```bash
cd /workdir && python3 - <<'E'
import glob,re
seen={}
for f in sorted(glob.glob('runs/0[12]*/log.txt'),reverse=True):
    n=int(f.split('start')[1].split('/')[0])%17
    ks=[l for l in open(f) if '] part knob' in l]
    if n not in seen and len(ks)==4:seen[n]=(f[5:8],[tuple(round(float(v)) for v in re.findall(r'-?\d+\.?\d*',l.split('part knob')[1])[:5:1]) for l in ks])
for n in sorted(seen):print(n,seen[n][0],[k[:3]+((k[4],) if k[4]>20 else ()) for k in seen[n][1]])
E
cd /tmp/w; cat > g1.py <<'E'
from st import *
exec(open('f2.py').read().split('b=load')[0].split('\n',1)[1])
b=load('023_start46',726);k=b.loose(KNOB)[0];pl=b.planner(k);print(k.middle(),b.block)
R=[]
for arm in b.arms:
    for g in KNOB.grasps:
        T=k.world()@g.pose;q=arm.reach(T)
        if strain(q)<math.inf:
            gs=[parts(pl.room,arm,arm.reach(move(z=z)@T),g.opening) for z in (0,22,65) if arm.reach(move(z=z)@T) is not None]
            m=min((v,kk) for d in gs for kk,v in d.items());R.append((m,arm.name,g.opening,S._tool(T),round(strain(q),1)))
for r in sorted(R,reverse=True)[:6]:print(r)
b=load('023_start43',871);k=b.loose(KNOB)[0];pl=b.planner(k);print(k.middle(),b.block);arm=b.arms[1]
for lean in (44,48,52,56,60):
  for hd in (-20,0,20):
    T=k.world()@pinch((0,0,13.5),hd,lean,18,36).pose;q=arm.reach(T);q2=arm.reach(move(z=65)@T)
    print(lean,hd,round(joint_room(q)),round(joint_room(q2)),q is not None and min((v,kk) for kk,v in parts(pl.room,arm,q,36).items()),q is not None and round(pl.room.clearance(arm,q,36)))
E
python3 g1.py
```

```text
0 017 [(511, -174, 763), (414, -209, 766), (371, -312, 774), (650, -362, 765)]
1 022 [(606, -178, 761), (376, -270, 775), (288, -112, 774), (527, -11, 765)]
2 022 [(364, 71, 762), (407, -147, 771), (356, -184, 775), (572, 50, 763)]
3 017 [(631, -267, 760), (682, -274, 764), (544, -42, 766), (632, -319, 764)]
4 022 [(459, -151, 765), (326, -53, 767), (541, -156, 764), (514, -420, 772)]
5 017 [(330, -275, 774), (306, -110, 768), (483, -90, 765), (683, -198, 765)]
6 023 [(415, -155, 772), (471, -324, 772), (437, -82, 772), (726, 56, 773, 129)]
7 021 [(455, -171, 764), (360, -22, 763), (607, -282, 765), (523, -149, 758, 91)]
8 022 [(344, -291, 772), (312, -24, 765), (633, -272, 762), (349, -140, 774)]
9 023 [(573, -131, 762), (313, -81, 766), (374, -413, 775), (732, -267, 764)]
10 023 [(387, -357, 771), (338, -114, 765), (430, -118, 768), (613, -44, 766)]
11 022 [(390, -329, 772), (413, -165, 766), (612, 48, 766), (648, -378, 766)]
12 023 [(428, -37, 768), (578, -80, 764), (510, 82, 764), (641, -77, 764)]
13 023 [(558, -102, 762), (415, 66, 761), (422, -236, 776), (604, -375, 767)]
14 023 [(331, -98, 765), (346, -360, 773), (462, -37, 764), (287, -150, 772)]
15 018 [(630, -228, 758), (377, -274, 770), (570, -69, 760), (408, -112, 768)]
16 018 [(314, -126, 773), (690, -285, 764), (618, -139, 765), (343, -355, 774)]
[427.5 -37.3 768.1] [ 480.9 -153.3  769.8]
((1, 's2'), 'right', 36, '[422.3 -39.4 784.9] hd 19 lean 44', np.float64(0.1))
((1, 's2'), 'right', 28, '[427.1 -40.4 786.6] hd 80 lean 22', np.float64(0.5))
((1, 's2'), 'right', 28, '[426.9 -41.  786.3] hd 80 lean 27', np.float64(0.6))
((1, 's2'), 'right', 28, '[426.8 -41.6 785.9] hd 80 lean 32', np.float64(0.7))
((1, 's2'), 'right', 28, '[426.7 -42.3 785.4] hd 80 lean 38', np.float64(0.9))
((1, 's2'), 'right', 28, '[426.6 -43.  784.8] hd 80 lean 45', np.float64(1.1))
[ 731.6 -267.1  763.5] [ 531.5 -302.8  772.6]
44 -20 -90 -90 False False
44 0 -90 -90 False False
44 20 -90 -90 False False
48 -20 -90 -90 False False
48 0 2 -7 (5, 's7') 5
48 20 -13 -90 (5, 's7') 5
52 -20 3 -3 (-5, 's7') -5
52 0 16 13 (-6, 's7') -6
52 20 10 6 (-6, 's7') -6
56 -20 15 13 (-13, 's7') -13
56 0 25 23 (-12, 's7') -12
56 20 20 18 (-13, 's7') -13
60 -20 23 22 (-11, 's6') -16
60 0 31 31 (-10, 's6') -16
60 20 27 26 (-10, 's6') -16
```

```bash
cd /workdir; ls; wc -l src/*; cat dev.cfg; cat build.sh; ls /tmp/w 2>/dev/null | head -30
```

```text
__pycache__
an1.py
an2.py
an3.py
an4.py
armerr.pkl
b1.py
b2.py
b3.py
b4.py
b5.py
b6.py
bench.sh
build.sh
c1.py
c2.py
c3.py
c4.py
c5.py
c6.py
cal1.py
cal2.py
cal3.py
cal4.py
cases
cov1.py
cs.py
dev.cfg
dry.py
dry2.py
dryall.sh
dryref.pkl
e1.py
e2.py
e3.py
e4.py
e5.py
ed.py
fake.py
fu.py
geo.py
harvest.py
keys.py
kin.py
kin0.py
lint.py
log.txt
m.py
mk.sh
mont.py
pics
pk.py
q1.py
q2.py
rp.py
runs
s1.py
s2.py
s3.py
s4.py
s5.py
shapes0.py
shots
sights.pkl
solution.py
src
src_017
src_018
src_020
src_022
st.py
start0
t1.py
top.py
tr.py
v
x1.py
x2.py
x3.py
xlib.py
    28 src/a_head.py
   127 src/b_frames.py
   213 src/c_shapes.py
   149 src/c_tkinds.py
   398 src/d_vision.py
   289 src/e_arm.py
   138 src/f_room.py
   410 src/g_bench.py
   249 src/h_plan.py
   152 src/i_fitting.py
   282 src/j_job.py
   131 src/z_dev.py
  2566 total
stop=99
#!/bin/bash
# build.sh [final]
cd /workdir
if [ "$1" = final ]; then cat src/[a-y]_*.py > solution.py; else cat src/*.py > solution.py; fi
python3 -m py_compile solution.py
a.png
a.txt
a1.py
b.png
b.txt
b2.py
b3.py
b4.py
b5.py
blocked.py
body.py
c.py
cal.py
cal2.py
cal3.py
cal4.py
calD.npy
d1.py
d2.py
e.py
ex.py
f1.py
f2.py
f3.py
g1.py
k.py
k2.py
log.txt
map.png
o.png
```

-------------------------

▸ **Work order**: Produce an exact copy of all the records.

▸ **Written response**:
```bash
cd /workdir && python3 - <<'E'
import glob,re
seen={}
for f in sorted(glob.glob('runs/0[12]*/log.txt'),reverse=True):
    n=int(f.split('start')[1].split('/')[0])%17
    ks=[l for l in open(f) if '] part knob' in l]
    if n not in seen and len(ks)==4:seen[n]=(f[5:8],[tuple(round(float(v)) for v in re.findall(r'-?\d+\.?\d*',l.split('part knob')[1])[:5:1]) for l in ks])
for n in sorted(seen):print(n,seen[n][0],[k[:3]+((k[4],) if k[4]>20 else ()) for k in seen[n][1]])
E
cd /tmp/w; cat > g1.py <<'E'
from st import *
exec(open('f2.py').read().split('b=load')[0].split('\n',1)[1])
b=load('023_start46',726);k=b.loose(KNOB)[0];pl=b.planner(k);print(k.middle(),b.block)
R=[]
for arm in b.arms:
    for g in KNOB.grasps:
        T=k.world()@g.pose;q=arm.reach(T)
        if strain(q)<math.inf:
            gs=[parts(pl.room,arm,arm.reach(move(z=z)@T),g.opening) for z in (0,22,65) if arm.reach(move(z=z)@T) is not None]
            m=min((v,kk) for d in gs for kk,v in d.items());R.append((m,arm.name,g.opening,S._tool(T),round(strain(q),1)))
for r in sorted(R,reverse=True)[:6]:print(r)
b=load('023_start43',871);k=b.loose(KNOB)[0];pl=b.planner(k);print(k.middle(),b.block);arm=b.arms[1]
for lean in (44,48,52,56,60):
  for hd in (-20,0,20):
    T=k.world()@pinch((0,0,13.5),hd,lean,18,36).pose;q=arm.reach(T);q2=arm.reach(move(z=65)@T)
    print(lean,hd,round(joint_room(q)),round(joint_room(q2)),q is not None and min((v,kk) for kk,v in parts(pl.room,arm,q,36).items()),q is not None and round(pl.room.clearance(arm,q,36)))
E
python3 g1.py
```

```text
0 017 [(511, -174, 763), (414, -209, 766), (371, -312, 774), (650, -362, 765)]
1 022 [(606, -178, 761), (376, -270, 775), (288, -112, 774), (527, -11, 765)]
2 022 [(364, 71, 762), (407, -147, 771), (356, -184, 775), (572, 50, 763)]
3 017 [(631, -267, 760), (682, -274, 764), (544, -42, 766), (632, -319, 764)]
4 022 [(459, -151, 765), (326, -53, 767), (541, -156, 764), (514, -420, 772)]
5 017 [(330, -275, 774), (306, -110, 768), (483, -90, 765), (683, -198, 765)]
6 023 [(415, -155, 772), (471, -324, 772), (437, -82, 772), (726, 56, 773, 129)]
7 021 [(455, -171, 764), (360, -22, 763), (607, -282, 765), (523, -149, 758, 91)]
8 022 [(344, -291, 772), (312, -24, 765), (633, -272, 762), (349, -140, 774)]
9 023 [(573, -131, 762), (313, -81, 766), (374, -413, 775), (732, -267, 764)]
10 023 [(387, -357, 771), (338, -114, 765), (430, -118, 768), (613, -44, 766)]
11 022 [(390, -329, 772), (413, -165, 766), (612, 48, 766), (648, -378, 766)]
12 023 [(428, -37, 768), (578, -80, 764), (510, 82, 764), (641, -77, 764)]
13 023 [(558, -102, 762), (415, 66, 761), (422, -236, 776), (604, -375, 767)]
14 023 [(331, -98, 765), (346, -360, 773), (462, -37, 764), (287, -150, 772)]
15 018 [(630, -228, 758), (377, -274, 770), (570, -69, 760), (408, -112, 768)]
16 018 [(314, -126, 773), (690, -285, 764), (618, -139, 765), (343, -355, 774)]
[427.5 -37.3 768.1] [ 480.9 -153.3  769.8]
((1, 's2'), 'right', 36, '[422.3 -39.4 784.9] hd 19 lean 44', np.float64(0.1))
((1, 's2'), 'right', 28, '[427.1 -40.4 786.6] hd 80 lean 22', np.float64(0.5))
((1, 's2'), 'right', 28, '[426.9 -41.  786.3] hd 80 lean 27', np.float64(0.6))
((1, 's2'), 'right', 28, '[426.8 -41.6 785.9] hd 80 lean 32', np.float64(0.7))
((1, 's2'), 'right', 28, '[426.7 -42.3 785.4] hd 80 lean 38', np.float64(0.9))
((1, 's2'), 'right', 28, '[426.6 -43.  784.8] hd 80 lean 45', np.float64(1.1))
[ 731.6 -267.1  763.5] [ 531.5 -302.8  772.6]
44 -20 -90 -90 False False
44 0 -90 -90 False False
44 20 -90 -90 False False
48 -20 -90 -90 False False
48 0 2 -7 (5, 's7') 5
48 20 -13 -90 (5, 's7') 5
52 -20 3 -3 (-5, 's7') -5
52 0 16 13 (-6, 's7') -6
52 20 10 6 (-6, 's7') -6
56 -20 15 13 (-13, 's7') -13
56 0 25 23 (-12, 's7') -12
56 20 20 18 (-13, 's7') -13
60 -20 23 22 (-11, 's6') -16
60 0 31 31 (-10, 's6') -16
60 20 27 26 (-10, 's6') -16
```

```bash
cd /workdir; ls; wc -l src/*; cat dev.cfg; cat build.sh; ls /tmp/w 2>/dev/null | head -30
```

```text
__pycache__
an1.py
an2.py
an3.py
an4.py
armerr.pkl
b1.py
b2.py
b3.py
b4.py
b5.py
b6.py
bench.sh
build.sh
c1.py
c2.py
c3.py
c4.py
c5.py
c6.py
cal1.py
cal2.py
cal3.py
cal4.py
cases
cov1.py
cs.py
dev.cfg
dry.py
dry2.py
dryall.sh
dryref.pkl
e1.py
e2.py
e3.py
e4.py
e5.py
ed.py
fake.py
fu.py
geo.py
harvest.py
keys.py
kin.py
kin0.py
lint.py
log.txt
m.py
mk.sh
mont.py
pics
pk.py
q1.py
q2.py
rp.py
runs
s1.py
s2.py
s3.py
s4.py
s5.py
shapes0.py
shots
sights.pkl
solution.py
src
src_017
src_018
src_020
src_022
st.py
start0
t1.py
top.py
tr.py
v
x1.py
x2.py
x3.py
xlib.py
    28 src/a_head.py
   127 src/b_frames.py
   213 src/c_shapes.py
   149 src/c_tkinds.py
   398 src/d_vision.py
   289 src/e_arm.py
   138 src/f_room.py
   410 src/g_bench.py
   249 src/h_plan.py
   152 src/i_fitting.py
   282 src/j_job.py
   131 src/z_dev.py
  2566 total
stop=99
#!/bin/bash
# build.sh [final]
cd /workdir
if [ "$1" = final ]; then cat src/[a-y]_*.py > solution.py; else cat src/*.py > solution.py; fi
python3 -m py_compile solution.py
a.png
a.txt
a1.py
b.png
b.txt
b2.py
b3.py
b4.py
b5.py
blocked.py
body.py
c.py
cal.py
cal2.py
cal3.py
cal4.py
calD.npy
d1.py
d2.py
e.py
ex.py
f1.py
f2.py
f3.py
g1.py
k.py
k2.py
log.txt
map.png
o.png
```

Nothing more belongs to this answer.